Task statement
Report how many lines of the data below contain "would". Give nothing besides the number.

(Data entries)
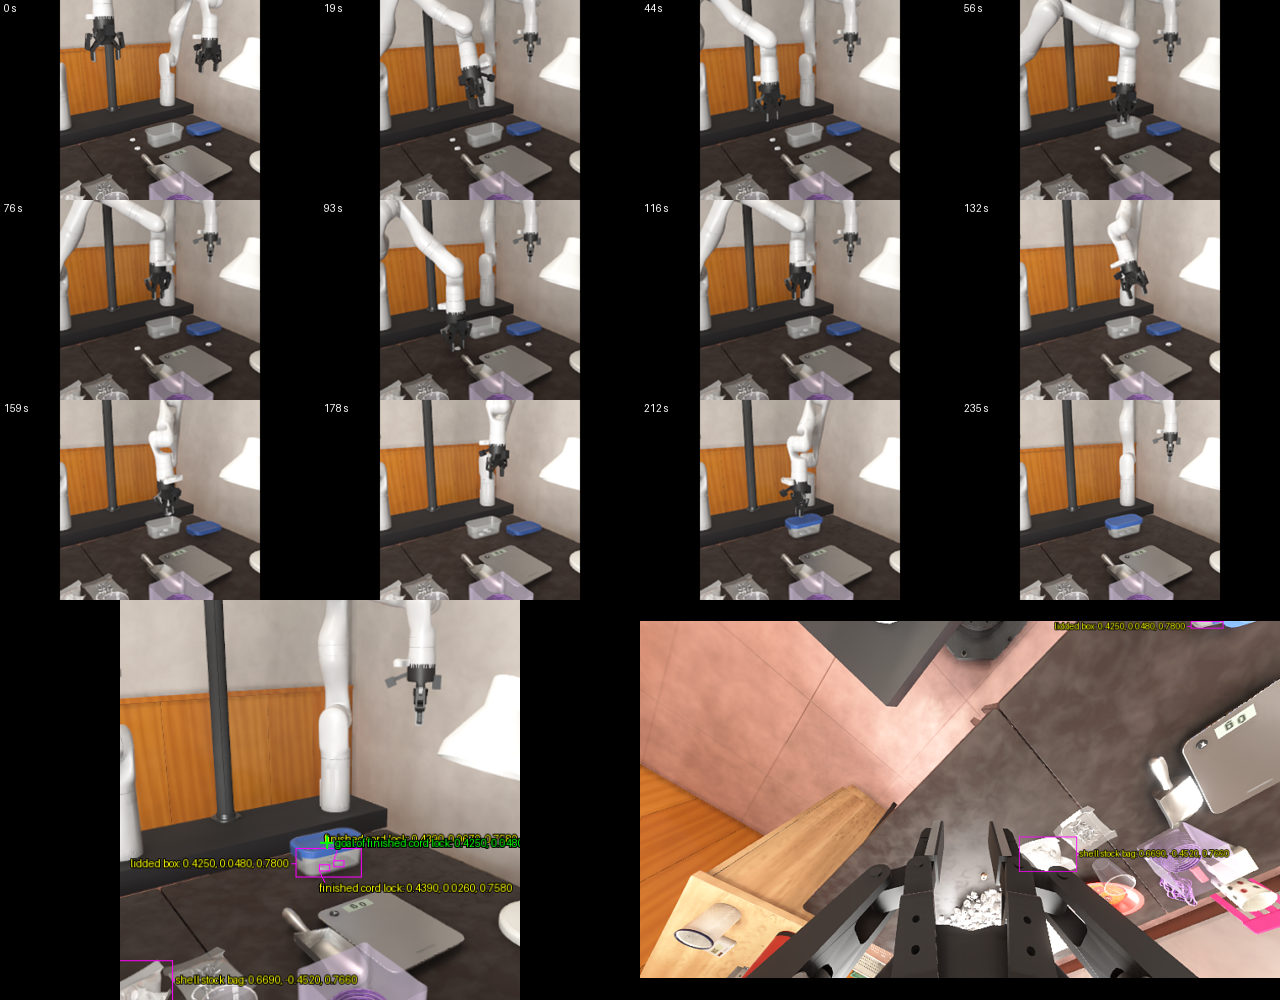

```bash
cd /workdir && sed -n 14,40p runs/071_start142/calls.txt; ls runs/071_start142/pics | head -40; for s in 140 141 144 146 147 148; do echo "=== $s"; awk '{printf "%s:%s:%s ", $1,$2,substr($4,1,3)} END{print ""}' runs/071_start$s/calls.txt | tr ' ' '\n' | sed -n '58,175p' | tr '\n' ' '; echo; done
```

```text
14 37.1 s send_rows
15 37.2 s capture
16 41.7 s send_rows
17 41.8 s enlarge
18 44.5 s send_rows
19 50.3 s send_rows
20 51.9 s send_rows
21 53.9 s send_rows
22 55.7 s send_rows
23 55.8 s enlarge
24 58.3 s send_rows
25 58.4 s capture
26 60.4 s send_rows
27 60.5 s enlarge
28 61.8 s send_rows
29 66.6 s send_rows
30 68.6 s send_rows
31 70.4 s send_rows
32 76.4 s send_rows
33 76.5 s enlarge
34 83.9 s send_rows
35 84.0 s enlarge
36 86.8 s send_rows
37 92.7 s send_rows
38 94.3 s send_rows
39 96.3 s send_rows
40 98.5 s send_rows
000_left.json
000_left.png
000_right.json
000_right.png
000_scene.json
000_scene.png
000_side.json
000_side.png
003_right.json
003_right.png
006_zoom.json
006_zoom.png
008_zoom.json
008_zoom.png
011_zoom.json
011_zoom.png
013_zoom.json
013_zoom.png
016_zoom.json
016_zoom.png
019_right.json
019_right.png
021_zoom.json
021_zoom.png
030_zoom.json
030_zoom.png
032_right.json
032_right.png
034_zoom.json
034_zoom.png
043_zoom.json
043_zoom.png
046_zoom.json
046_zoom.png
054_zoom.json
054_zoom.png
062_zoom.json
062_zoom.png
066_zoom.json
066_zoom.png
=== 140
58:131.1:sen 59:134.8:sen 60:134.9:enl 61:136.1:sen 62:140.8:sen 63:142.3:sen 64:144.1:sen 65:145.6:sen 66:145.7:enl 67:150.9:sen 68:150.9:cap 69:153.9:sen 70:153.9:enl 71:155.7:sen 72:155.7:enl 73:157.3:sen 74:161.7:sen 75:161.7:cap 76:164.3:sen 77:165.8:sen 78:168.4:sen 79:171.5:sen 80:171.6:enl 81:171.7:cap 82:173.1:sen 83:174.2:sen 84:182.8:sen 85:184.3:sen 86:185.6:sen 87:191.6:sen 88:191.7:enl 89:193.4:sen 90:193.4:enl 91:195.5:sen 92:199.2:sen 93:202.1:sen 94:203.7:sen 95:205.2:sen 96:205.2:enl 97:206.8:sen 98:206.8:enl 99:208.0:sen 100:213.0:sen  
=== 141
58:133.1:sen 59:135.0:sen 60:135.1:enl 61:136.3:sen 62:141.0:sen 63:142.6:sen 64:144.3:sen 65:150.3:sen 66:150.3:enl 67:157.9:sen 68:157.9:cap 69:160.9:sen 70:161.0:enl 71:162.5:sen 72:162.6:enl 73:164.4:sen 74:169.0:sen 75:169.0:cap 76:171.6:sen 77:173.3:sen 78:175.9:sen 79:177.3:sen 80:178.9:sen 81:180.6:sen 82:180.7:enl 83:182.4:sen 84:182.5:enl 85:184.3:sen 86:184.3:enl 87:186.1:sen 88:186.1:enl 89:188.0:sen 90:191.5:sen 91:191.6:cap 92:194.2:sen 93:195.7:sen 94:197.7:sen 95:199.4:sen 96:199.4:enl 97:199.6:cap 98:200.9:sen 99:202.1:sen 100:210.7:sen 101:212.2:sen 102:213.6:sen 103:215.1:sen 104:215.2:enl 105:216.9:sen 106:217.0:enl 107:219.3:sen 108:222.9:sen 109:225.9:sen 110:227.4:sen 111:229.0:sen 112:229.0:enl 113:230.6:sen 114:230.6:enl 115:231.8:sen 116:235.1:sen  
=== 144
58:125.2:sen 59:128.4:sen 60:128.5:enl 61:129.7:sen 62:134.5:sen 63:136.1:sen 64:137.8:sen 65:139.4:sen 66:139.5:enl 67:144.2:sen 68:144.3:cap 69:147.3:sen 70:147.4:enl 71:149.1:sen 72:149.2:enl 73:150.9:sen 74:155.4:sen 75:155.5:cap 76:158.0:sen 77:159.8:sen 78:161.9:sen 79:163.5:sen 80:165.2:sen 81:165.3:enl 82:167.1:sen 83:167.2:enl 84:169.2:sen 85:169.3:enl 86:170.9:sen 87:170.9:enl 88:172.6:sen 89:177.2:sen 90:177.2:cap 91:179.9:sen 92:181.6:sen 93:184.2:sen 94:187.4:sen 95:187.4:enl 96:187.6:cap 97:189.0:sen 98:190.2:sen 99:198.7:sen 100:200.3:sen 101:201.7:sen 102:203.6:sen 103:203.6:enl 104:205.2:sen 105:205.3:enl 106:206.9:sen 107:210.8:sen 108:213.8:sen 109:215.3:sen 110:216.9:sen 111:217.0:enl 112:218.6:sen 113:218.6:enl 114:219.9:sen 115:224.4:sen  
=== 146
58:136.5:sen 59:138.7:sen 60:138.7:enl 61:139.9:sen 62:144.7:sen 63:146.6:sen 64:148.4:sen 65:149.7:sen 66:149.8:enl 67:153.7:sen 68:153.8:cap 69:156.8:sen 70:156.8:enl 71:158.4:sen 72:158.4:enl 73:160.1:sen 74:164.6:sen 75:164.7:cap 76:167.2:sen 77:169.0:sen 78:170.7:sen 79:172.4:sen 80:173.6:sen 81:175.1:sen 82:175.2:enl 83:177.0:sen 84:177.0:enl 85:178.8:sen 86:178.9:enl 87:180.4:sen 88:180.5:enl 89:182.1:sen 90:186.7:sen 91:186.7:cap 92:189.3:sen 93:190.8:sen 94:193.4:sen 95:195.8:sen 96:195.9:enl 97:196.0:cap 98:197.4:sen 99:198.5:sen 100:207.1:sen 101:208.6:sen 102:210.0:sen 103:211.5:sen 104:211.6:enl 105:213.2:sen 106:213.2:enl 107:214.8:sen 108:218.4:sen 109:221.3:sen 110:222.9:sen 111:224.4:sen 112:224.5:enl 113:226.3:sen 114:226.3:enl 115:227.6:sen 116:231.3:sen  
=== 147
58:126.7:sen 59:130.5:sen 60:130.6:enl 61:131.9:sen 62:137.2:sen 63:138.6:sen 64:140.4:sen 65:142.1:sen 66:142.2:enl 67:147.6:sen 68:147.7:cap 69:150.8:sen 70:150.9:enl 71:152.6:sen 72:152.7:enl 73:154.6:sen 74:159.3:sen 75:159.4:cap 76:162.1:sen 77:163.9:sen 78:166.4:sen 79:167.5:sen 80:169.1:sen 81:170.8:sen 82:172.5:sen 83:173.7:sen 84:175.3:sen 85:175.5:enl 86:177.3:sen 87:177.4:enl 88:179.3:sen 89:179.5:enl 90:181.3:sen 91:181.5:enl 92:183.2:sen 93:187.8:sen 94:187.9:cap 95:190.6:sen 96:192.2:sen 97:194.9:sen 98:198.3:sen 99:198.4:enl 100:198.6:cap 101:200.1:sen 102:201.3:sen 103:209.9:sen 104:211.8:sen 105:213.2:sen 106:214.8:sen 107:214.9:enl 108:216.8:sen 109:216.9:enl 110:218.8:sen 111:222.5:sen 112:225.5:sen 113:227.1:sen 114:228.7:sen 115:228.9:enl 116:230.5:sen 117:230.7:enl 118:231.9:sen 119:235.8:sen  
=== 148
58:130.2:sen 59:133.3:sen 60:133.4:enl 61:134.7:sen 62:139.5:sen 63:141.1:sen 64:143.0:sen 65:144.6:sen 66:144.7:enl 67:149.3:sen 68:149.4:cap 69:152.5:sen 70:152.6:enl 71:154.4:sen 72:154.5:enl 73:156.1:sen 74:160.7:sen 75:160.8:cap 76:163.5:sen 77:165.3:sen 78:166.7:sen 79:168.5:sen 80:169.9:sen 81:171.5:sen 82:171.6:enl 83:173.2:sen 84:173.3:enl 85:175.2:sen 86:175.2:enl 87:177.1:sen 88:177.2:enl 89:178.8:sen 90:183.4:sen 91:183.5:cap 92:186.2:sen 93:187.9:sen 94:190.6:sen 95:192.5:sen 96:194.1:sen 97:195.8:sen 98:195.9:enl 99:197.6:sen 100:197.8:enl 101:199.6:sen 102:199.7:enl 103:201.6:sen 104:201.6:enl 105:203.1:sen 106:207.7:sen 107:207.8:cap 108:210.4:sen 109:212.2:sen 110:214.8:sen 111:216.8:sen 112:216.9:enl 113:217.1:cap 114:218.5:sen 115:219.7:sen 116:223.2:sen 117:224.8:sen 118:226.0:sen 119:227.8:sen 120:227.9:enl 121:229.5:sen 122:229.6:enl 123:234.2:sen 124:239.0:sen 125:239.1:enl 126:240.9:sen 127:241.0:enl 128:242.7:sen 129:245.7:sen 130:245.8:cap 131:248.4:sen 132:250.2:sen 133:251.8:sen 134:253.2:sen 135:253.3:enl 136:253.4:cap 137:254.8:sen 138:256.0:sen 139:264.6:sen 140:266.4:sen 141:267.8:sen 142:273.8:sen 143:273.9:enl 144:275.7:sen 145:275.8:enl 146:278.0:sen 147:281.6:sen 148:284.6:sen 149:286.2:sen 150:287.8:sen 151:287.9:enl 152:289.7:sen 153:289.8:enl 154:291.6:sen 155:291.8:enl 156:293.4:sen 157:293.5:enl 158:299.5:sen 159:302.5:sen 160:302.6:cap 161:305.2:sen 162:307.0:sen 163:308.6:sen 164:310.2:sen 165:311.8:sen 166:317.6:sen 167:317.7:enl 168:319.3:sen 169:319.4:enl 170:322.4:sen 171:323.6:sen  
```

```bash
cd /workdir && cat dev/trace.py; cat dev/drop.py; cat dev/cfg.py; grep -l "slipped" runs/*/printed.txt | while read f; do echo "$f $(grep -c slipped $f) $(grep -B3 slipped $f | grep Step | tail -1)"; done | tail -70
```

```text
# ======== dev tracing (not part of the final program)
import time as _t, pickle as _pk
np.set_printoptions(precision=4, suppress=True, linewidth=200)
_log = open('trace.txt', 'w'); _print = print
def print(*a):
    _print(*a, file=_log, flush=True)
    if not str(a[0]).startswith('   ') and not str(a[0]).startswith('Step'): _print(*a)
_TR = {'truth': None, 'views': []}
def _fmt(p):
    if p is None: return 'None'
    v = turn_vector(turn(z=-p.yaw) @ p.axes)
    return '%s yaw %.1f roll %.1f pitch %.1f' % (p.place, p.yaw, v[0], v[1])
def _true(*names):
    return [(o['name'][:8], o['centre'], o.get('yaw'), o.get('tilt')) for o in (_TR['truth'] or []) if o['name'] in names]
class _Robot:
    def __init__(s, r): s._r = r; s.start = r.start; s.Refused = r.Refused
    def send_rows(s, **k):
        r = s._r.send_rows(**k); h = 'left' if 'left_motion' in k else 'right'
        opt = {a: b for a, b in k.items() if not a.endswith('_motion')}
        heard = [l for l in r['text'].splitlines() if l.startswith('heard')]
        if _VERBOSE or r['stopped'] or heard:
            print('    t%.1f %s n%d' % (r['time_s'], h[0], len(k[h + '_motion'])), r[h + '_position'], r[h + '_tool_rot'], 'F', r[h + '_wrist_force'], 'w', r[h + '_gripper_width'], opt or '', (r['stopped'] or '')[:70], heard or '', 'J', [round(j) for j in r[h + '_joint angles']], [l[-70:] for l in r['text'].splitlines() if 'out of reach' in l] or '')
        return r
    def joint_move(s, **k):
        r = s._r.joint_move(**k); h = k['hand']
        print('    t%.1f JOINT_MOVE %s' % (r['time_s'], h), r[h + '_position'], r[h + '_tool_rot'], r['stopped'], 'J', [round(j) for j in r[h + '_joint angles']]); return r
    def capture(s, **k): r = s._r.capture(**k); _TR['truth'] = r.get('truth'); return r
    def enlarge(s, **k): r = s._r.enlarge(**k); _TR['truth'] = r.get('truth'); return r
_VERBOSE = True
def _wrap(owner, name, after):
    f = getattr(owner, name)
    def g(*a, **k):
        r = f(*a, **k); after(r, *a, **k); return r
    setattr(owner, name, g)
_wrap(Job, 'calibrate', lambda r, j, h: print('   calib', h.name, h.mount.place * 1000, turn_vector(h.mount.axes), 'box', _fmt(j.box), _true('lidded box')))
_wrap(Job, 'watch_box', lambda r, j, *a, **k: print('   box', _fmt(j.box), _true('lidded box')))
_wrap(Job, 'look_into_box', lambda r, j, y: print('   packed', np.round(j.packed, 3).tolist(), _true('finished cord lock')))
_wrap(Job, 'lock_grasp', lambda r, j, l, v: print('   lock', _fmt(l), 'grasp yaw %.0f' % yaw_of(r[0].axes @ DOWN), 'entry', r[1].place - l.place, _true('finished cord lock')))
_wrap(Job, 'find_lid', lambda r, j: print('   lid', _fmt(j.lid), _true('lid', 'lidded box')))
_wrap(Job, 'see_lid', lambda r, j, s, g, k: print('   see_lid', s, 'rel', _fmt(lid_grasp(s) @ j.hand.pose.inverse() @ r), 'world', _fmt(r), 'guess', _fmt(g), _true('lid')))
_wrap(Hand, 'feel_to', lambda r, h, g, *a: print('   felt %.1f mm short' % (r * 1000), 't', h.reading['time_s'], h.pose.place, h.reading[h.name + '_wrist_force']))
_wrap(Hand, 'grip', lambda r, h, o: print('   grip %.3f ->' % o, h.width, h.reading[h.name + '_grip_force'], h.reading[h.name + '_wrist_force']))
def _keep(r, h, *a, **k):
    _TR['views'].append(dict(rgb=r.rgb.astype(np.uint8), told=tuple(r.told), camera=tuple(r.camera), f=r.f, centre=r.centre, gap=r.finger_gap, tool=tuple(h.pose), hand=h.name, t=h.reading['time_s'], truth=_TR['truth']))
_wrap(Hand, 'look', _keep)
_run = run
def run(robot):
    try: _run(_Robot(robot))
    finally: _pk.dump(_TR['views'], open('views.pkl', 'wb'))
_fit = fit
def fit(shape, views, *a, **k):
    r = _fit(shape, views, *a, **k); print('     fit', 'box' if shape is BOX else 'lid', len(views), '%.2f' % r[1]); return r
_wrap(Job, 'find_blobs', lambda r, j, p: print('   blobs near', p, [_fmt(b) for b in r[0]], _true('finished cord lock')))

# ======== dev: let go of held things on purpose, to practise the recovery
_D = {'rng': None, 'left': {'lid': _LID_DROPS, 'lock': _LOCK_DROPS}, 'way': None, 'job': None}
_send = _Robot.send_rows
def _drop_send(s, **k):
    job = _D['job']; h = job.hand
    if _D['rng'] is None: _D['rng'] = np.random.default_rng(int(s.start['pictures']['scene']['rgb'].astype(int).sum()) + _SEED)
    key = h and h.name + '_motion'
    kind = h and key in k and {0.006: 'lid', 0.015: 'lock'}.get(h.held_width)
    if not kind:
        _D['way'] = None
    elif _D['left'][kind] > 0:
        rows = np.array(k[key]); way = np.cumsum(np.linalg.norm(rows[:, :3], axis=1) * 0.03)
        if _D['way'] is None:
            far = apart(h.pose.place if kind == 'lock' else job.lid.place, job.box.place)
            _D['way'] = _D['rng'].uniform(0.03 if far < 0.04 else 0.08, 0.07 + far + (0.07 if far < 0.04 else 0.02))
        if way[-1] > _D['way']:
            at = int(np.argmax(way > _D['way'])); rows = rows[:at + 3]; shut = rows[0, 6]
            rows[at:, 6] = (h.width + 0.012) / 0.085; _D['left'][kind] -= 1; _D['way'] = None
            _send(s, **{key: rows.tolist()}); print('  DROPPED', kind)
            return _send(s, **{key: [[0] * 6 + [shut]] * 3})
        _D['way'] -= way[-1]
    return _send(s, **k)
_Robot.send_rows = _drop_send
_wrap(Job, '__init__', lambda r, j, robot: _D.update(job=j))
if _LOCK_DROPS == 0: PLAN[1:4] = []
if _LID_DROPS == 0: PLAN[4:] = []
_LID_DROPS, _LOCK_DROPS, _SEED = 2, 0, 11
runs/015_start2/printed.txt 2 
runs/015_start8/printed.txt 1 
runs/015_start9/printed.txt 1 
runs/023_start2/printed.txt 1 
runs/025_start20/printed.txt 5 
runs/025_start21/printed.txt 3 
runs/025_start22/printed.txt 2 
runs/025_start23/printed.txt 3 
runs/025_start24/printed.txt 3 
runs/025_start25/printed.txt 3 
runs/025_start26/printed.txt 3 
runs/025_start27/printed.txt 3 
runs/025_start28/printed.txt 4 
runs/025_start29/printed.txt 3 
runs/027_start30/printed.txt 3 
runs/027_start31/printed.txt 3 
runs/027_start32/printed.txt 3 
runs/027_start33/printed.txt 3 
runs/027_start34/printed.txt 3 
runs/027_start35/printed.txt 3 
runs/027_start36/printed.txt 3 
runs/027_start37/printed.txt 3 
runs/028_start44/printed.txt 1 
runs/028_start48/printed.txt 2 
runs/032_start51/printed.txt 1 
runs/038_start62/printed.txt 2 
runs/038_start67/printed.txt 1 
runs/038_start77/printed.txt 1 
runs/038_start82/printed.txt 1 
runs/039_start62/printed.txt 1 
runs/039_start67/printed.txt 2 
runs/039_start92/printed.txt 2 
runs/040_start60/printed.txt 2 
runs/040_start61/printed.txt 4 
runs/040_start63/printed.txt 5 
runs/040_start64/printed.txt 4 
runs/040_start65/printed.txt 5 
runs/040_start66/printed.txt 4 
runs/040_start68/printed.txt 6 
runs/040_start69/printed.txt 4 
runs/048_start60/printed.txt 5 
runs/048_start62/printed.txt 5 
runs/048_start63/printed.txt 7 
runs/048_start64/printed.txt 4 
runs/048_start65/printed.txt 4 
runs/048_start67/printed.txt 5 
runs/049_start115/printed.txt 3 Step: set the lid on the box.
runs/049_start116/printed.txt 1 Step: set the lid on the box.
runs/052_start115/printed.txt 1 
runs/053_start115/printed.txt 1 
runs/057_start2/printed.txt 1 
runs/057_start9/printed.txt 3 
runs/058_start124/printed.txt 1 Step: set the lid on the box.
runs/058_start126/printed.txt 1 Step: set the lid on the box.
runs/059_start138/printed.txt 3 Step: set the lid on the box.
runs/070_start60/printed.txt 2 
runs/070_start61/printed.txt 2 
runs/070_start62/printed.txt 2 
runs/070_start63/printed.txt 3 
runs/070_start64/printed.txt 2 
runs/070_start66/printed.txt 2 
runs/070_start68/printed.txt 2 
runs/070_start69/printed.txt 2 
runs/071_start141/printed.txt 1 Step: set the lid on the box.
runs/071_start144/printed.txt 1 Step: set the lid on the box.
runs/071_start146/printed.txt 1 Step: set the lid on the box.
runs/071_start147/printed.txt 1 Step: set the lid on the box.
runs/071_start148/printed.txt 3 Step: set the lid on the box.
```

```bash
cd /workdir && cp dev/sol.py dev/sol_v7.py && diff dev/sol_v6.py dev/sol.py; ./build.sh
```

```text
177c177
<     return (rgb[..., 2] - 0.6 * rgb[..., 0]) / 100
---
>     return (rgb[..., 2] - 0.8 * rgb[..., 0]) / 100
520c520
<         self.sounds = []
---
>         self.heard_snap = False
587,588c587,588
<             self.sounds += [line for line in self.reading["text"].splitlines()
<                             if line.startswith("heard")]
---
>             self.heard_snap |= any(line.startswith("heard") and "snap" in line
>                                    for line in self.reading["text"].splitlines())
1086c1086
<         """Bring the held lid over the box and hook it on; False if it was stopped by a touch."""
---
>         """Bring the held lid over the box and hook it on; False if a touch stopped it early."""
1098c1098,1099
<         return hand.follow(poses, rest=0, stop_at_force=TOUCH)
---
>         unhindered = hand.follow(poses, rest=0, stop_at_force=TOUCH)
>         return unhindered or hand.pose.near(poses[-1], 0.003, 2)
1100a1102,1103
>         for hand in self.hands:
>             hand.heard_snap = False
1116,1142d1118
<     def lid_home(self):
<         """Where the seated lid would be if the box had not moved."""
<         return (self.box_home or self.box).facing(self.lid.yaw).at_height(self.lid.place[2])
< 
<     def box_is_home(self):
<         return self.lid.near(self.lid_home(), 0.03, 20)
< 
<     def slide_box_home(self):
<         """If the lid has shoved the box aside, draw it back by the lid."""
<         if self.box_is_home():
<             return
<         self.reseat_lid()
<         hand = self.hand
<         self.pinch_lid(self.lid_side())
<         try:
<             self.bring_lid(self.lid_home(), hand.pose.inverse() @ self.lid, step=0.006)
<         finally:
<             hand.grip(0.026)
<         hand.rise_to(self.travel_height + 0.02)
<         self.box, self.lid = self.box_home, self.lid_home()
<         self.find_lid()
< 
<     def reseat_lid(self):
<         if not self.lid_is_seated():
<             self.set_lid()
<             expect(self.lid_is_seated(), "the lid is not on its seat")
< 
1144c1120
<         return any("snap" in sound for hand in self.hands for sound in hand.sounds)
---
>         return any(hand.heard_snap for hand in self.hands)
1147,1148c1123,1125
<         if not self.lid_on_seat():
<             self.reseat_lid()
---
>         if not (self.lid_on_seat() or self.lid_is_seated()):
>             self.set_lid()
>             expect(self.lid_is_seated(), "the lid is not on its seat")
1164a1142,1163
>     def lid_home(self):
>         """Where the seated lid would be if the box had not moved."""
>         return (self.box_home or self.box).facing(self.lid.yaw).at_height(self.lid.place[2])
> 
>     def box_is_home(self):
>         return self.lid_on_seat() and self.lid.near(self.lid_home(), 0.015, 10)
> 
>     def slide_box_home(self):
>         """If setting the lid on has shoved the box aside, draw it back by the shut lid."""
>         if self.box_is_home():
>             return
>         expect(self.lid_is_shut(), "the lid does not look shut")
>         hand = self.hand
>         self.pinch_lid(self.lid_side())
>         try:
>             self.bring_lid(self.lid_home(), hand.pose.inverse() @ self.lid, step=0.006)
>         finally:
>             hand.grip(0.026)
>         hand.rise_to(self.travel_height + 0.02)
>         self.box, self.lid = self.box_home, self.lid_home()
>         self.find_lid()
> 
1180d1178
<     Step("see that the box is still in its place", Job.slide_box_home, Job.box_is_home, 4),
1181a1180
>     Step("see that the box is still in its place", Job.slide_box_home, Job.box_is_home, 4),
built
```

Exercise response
2